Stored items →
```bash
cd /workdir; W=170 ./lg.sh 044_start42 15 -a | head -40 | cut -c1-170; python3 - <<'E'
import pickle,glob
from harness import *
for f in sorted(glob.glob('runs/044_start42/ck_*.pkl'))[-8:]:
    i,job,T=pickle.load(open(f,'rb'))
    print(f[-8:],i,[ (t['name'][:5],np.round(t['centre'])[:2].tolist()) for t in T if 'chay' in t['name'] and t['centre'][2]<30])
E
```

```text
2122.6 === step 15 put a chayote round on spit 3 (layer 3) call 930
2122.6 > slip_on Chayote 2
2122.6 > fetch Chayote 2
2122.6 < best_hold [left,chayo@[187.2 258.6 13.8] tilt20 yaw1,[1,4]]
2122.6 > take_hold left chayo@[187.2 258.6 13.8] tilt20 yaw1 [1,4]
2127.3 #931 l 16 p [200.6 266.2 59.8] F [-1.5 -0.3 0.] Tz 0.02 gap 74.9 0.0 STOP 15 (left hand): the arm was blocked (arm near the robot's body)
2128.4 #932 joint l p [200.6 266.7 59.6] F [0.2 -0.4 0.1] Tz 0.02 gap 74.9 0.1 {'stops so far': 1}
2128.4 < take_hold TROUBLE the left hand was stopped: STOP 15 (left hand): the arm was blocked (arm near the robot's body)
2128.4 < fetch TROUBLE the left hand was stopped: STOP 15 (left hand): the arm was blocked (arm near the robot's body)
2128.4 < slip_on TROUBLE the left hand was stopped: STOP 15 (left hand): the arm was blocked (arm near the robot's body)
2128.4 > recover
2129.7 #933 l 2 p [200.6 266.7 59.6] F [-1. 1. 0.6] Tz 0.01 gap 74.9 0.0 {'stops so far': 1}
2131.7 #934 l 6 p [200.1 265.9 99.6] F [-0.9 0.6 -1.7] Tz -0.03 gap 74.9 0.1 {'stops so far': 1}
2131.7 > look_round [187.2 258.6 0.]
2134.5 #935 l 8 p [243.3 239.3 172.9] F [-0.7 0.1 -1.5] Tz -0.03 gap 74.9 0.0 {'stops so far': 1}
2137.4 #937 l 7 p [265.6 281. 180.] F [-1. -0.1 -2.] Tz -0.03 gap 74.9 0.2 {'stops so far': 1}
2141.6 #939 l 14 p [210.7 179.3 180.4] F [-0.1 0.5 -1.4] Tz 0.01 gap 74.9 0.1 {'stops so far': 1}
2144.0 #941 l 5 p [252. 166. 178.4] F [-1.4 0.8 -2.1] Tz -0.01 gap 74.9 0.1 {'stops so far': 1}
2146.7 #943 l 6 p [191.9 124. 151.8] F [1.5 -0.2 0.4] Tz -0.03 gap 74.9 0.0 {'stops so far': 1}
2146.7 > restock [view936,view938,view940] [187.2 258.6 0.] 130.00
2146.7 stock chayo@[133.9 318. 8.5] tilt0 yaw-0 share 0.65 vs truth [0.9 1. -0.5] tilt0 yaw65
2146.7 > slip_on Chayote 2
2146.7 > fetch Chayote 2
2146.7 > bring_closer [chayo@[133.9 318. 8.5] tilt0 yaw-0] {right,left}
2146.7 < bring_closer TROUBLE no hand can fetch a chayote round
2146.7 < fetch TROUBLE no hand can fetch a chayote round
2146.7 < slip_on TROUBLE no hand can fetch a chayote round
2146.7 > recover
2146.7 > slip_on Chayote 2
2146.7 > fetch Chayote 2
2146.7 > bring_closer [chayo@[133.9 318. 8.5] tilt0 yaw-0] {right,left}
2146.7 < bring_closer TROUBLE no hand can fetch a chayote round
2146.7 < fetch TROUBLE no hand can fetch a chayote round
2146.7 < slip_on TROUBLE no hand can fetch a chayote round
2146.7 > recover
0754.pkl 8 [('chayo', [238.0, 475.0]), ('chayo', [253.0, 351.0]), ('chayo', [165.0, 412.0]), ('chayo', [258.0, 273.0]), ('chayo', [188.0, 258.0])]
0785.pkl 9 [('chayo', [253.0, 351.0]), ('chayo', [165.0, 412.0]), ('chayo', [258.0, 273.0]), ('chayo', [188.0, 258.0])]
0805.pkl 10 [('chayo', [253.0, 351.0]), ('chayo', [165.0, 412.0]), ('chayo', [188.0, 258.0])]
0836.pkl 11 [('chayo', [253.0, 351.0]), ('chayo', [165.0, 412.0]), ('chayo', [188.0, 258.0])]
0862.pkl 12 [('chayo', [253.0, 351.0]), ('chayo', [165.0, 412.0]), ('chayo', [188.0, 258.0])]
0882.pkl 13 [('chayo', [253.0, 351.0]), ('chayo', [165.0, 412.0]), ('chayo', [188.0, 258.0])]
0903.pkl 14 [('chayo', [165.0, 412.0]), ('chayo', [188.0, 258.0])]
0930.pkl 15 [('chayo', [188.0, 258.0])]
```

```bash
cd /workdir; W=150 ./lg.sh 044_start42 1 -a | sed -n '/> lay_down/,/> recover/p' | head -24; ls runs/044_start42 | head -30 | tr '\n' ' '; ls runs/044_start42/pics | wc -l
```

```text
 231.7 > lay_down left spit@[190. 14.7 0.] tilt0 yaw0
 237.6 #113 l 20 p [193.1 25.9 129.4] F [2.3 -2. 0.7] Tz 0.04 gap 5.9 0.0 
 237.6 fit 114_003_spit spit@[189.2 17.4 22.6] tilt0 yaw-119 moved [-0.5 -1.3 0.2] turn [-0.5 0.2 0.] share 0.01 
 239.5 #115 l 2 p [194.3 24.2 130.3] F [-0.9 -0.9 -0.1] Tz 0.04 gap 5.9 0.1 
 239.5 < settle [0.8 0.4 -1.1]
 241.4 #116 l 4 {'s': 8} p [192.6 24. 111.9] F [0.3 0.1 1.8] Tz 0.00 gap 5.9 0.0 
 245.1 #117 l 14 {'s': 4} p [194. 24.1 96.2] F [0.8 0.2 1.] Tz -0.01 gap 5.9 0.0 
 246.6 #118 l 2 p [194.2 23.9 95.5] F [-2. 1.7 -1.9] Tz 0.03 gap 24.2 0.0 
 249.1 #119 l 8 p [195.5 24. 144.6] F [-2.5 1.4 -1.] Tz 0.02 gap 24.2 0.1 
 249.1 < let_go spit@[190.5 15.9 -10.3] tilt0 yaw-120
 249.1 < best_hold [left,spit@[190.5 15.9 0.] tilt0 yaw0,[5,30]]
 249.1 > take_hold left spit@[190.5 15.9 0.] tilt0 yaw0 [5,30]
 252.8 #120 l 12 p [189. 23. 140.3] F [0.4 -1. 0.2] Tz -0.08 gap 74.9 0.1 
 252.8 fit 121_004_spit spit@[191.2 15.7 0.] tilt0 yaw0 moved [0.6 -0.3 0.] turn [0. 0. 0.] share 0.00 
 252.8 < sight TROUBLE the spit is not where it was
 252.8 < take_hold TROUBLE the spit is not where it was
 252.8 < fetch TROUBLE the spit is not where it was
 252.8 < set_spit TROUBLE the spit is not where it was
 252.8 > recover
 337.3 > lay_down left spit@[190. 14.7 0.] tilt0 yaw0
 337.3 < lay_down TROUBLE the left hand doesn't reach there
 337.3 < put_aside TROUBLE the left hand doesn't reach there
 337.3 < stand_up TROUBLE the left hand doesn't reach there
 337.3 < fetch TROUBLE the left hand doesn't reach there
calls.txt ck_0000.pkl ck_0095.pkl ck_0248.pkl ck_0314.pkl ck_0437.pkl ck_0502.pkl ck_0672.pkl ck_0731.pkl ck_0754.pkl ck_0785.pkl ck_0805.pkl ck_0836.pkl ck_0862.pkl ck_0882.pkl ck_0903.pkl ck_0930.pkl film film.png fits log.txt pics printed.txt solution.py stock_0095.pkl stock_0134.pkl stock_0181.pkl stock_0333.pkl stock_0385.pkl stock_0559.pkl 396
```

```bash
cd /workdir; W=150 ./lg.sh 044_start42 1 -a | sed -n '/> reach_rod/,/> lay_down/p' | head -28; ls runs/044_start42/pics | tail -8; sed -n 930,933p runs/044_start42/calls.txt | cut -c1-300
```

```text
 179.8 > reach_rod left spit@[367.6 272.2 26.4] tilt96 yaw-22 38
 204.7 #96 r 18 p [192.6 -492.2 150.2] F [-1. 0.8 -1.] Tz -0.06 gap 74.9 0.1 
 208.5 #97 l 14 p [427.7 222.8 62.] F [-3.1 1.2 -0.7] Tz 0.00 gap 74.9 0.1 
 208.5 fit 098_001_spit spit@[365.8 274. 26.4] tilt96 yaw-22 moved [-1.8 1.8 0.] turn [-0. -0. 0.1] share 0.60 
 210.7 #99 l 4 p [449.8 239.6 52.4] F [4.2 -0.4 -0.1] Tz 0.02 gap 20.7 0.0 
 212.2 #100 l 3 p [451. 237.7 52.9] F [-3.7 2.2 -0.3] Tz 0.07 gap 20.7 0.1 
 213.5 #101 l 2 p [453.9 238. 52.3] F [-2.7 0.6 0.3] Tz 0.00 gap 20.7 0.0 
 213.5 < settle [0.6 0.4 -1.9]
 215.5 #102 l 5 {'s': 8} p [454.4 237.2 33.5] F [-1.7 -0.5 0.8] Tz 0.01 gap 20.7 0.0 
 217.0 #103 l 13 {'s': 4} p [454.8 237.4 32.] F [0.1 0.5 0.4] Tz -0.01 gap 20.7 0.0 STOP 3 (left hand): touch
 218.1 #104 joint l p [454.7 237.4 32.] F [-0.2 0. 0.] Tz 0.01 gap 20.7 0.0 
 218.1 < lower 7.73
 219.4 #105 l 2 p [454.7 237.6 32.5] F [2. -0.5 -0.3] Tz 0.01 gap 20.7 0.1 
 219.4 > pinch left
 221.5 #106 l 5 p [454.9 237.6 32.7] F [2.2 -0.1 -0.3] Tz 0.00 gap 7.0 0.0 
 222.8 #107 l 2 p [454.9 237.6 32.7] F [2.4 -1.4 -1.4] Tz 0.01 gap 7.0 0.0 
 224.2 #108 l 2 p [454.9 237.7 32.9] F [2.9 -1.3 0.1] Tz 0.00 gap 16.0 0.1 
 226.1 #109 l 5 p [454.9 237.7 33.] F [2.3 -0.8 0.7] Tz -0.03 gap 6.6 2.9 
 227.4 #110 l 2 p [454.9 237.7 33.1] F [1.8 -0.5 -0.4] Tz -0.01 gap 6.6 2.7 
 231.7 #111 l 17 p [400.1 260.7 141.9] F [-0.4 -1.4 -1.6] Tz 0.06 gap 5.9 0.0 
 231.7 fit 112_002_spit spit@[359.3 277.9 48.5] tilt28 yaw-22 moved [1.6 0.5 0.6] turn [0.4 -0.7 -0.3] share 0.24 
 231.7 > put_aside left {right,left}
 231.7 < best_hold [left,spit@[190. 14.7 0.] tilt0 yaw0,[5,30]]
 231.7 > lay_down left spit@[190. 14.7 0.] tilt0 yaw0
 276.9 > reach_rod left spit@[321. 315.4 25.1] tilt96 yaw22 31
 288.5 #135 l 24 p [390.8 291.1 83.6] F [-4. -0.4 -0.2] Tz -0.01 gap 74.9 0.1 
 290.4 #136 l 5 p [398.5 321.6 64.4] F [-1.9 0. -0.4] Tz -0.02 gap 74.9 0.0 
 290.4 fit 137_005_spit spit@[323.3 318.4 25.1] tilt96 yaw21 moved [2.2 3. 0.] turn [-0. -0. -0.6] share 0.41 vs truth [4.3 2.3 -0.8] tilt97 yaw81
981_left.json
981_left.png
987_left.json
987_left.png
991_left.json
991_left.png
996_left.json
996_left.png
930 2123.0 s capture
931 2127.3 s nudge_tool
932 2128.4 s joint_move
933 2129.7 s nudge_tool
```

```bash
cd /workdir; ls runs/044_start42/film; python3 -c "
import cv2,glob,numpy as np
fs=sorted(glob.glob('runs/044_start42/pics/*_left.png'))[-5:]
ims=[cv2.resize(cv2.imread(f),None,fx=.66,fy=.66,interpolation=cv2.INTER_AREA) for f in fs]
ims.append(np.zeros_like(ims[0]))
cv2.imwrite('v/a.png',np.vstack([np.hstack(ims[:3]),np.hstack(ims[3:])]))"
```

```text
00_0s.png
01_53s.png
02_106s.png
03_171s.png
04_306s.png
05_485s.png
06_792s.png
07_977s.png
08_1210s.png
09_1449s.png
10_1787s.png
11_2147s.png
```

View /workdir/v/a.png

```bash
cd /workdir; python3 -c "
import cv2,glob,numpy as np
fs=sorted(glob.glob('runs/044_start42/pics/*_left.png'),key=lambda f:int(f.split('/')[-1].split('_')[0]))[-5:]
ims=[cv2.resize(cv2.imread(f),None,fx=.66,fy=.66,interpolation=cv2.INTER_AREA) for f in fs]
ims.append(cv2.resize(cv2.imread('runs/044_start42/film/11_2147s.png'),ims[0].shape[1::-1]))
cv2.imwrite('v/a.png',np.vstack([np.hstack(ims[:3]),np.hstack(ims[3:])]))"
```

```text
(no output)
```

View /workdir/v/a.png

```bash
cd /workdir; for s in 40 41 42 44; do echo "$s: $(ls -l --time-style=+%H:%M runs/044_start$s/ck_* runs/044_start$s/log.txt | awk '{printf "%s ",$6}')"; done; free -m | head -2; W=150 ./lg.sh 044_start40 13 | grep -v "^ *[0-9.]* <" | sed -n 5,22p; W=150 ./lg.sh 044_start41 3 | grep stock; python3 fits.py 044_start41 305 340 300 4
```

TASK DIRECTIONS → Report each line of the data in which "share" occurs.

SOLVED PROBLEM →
2146.7 stock chayo@[133.9 318. 8.5] tilt0 yaw-0 share 0.65 vs truth [0.9 1. -0.5] tilt0 yaw65
 237.6 fit 114_003_spit spit@[189.2 17.4 22.6] tilt0 yaw-119 moved [-0.5 -1.3 0.2] turn [-0.5 0.2 0.] share 0.01 
 252.8 fit 121_004_spit spit@[191.2 15.7 0.] tilt0 yaw0 moved [0.6 -0.3 0.] turn [0. 0. 0.] share 0.00 
 208.5 fit 098_001_spit spit@[365.8 274. 26.4] tilt96 yaw-22 moved [-1.8 1.8 0.] turn [-0. -0. 0.1] share 0.60 
 231.7 fit 112_002_spit spit@[359.3 277.9 48.5] tilt28 yaw-22 moved [1.6 0.5 0.6] turn [0.4 -0.7 -0.3] share 0.24 
 290.4 fit 137_005_spit spit@[323.3 318.4 25.1] tilt96 yaw21 moved [2.2 3. 0.] turn [-0. -0. -0.6] share 0.41 vs truth [4.3 2.3 -0.8] tilt97 yaw81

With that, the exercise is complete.